- Roue de cendres
- Directed by: Peter Emanuel Goldman
- Written by: Peter Emanuel Goldman
- Produced by: Peter Emanuel Goldman Stephen Ujlaki
- Starring: Pierre Clémenti; Katinka Bo; Pierre Besançon;
- Cinematography: Pierre-William Glenn Peter Emanuel Goldman
- Edited by: Joële van Effenterre
- Music by: Hugh Robertson
- Production company: PBN Productions
- Release date: August 1968; (Venice)
- Running time: 110 minutes
- Countries: France; United States;
- Language: French

= Wheel of Ashes =

Wheel of Ashes (Roue de cendres) is a 1968 drama film directed by Peter Emanuel Goldman and starring Pierre Clémenti.
== Plot ==
A young man named Pierre decides to abandon his chaotic life and turn toward spirituality. He follows a young Danish woman and begins to be tormented by visions.
== Production ==
Wheel of Ashes was Goldman's second feature, following Echoes of Silence (1965), and was shot in black-and-white 16 mm on the Left Bank of Paris over roughly six weeks in 1968, in the period leading up to the May 1968 events. Pierre Clémenti made the film between his collaborations with Luis Buñuel and Pier Paolo Pasolini. Goldman financed the production on a shoestring budget that included a pledge of support from Jean-Luc Godard.
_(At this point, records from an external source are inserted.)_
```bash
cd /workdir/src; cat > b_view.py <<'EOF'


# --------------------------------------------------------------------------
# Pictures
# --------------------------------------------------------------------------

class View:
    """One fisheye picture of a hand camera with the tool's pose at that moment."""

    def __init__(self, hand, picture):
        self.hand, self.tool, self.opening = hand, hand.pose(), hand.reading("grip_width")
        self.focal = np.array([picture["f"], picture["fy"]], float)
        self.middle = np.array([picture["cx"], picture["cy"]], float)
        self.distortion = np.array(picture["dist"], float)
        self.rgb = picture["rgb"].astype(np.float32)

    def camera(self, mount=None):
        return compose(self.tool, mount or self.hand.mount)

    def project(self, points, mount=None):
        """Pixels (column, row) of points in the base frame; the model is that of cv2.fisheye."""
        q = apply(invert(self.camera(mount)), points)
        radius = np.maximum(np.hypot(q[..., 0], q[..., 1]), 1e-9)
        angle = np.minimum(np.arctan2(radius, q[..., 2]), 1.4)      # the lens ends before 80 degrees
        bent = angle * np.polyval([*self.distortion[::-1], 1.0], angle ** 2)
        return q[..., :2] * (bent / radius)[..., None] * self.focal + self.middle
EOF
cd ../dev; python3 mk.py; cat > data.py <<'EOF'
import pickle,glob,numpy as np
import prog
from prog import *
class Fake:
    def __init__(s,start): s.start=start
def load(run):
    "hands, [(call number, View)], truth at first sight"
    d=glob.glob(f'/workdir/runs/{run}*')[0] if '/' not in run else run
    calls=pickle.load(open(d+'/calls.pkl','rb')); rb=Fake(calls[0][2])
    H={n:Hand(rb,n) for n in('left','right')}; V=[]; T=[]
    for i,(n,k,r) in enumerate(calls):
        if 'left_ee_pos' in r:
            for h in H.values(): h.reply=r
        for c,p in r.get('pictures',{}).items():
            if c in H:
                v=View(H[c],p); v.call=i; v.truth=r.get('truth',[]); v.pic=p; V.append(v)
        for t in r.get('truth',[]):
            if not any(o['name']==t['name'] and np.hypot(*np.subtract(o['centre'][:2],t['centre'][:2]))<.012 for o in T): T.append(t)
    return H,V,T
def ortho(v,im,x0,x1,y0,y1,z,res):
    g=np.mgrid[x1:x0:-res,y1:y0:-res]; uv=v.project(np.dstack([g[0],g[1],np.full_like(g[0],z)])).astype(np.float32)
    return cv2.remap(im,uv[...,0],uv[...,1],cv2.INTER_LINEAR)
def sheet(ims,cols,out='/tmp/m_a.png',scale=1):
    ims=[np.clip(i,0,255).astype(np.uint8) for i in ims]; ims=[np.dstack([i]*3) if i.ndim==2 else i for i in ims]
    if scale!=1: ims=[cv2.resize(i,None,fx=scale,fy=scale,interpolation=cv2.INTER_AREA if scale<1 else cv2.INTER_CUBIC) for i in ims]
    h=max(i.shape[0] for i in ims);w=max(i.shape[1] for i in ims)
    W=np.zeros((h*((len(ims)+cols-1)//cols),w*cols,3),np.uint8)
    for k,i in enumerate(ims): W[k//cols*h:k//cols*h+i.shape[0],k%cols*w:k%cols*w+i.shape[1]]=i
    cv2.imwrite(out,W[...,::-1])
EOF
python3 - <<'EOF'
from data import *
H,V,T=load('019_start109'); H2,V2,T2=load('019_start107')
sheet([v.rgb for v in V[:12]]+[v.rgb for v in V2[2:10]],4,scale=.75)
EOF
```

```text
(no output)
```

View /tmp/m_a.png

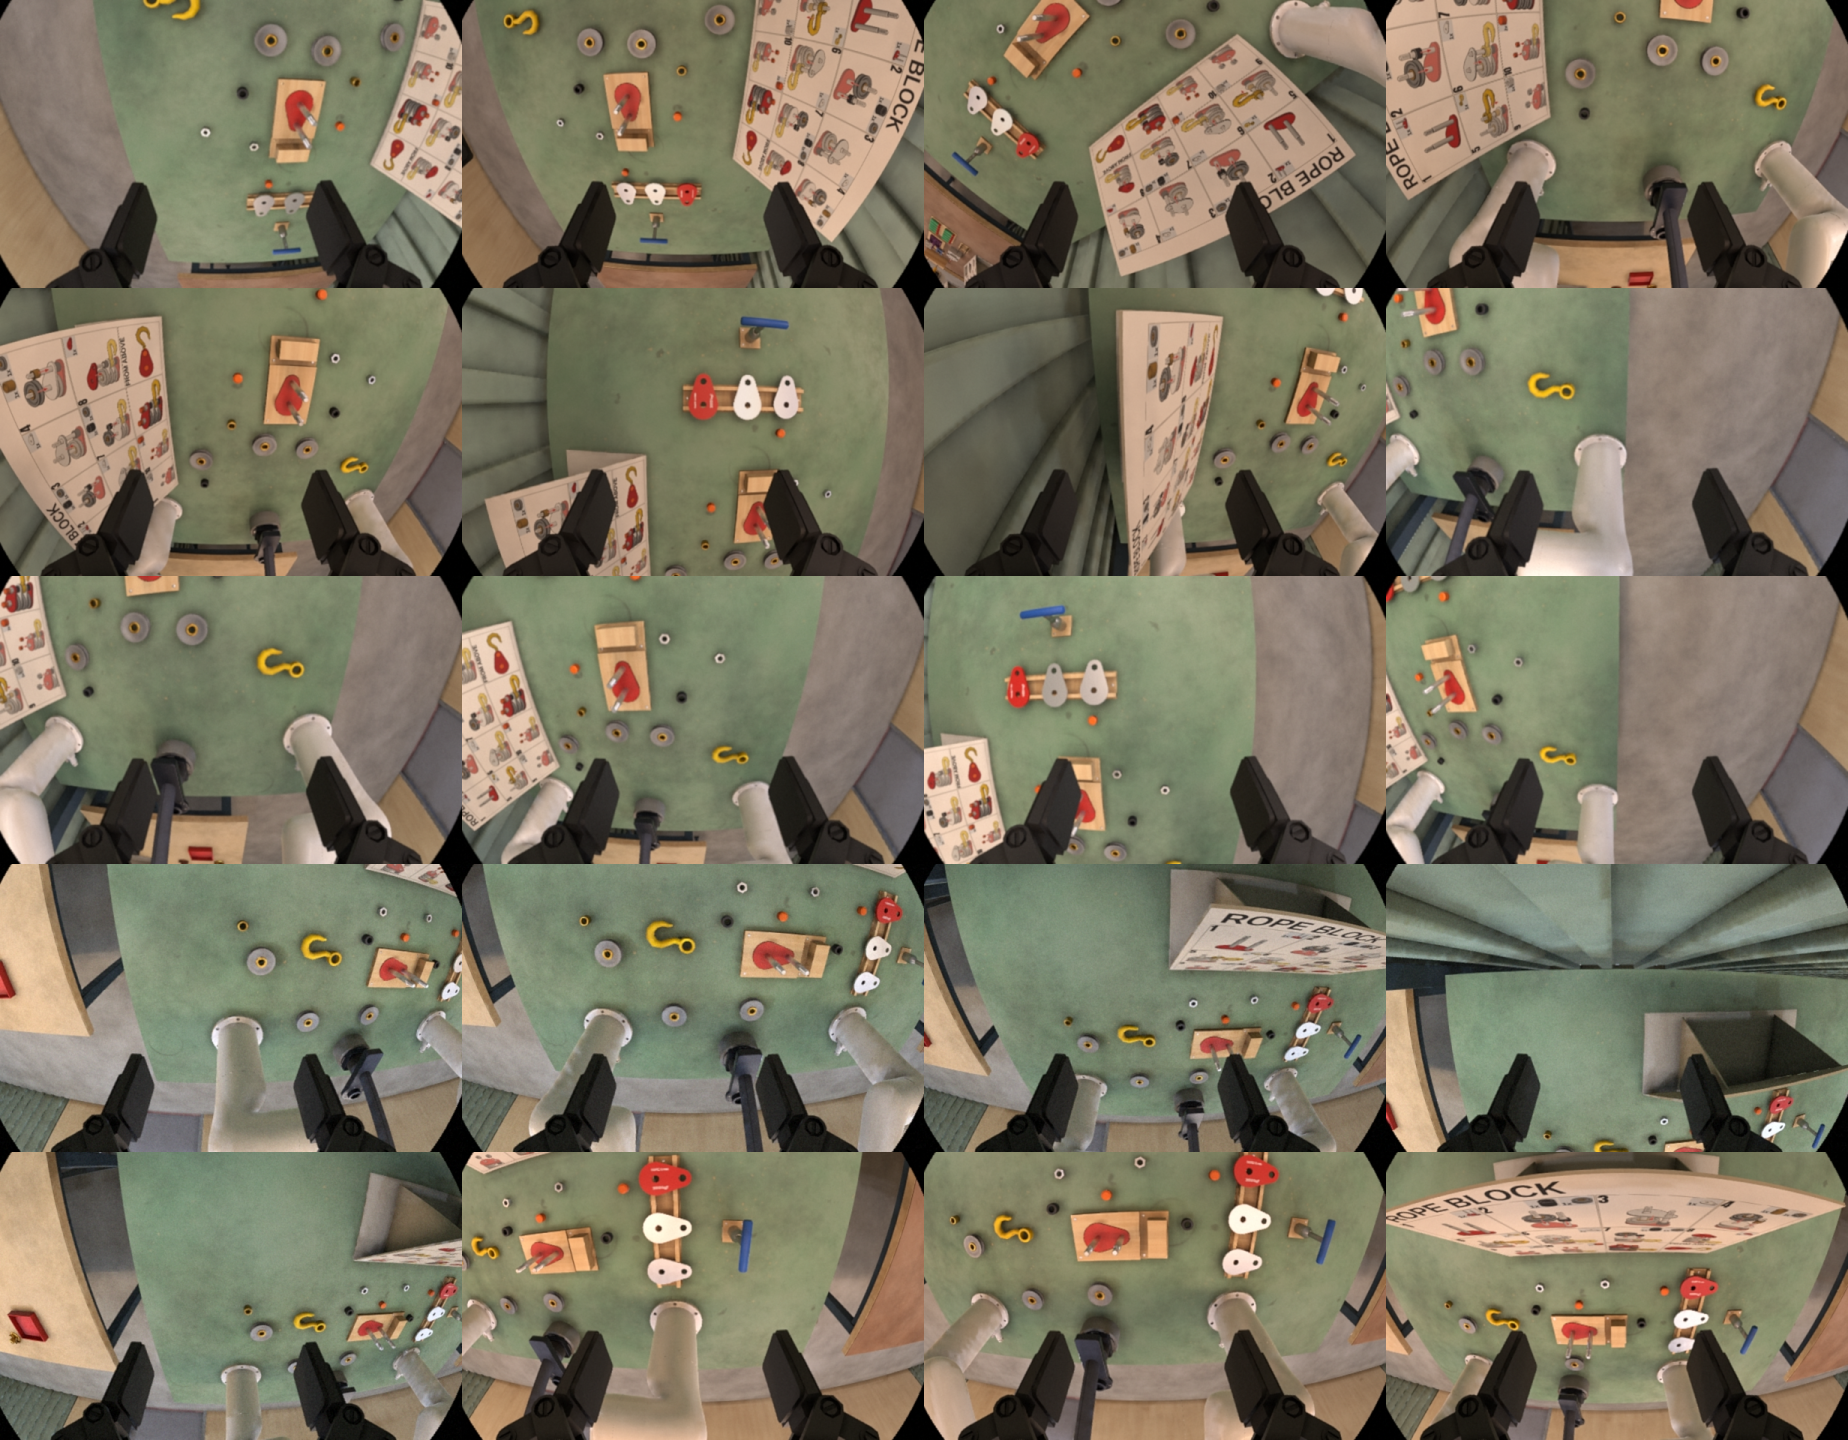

Members of the Living Theatre company, among them Judith Malina, appear in the cast.
== Cast ==
- Pierre Clémenti as Pierre
- Katinka Bo as Anka
- Pierre Besançon as David
- Richard Leblanc as the voice of Pierre's spirit
- Juliet Berto as the first girl playing pinball
- Ted Joans as the jazz poet
- Judith Malina as the mad preacher woman
- David Medalla as the sculptor
- Stasia Gelber as the second girl playing pinball
- Sean Flynn as the man standing in the corner
== Release ==
Wheel of Ashes was presented in the official competition at the 25th Venice International Film Festival in 1968. It was also screened at the first Directors' Fortnight during the 1969 Cannes Film Festival. It was released in France on 24 February 1971.
== Reception ==
Cahiers du Cinéma wrote of the film, "There was not one of us who was not profoundly touched by this film… perhaps the first to give a true feeling of certain quarters of Paris." The American filmmaker and critic Jonas Mekas praised Goldman's characters as coming "to life simply and believably", finding the film "a thematic and formal beauty that is remarkable." At the film's French release in 1971, Jean-Louis Bory, writing in Le Nouvel Observateur, praised Clémenti's performance, saying he "is not acting: he's living his part."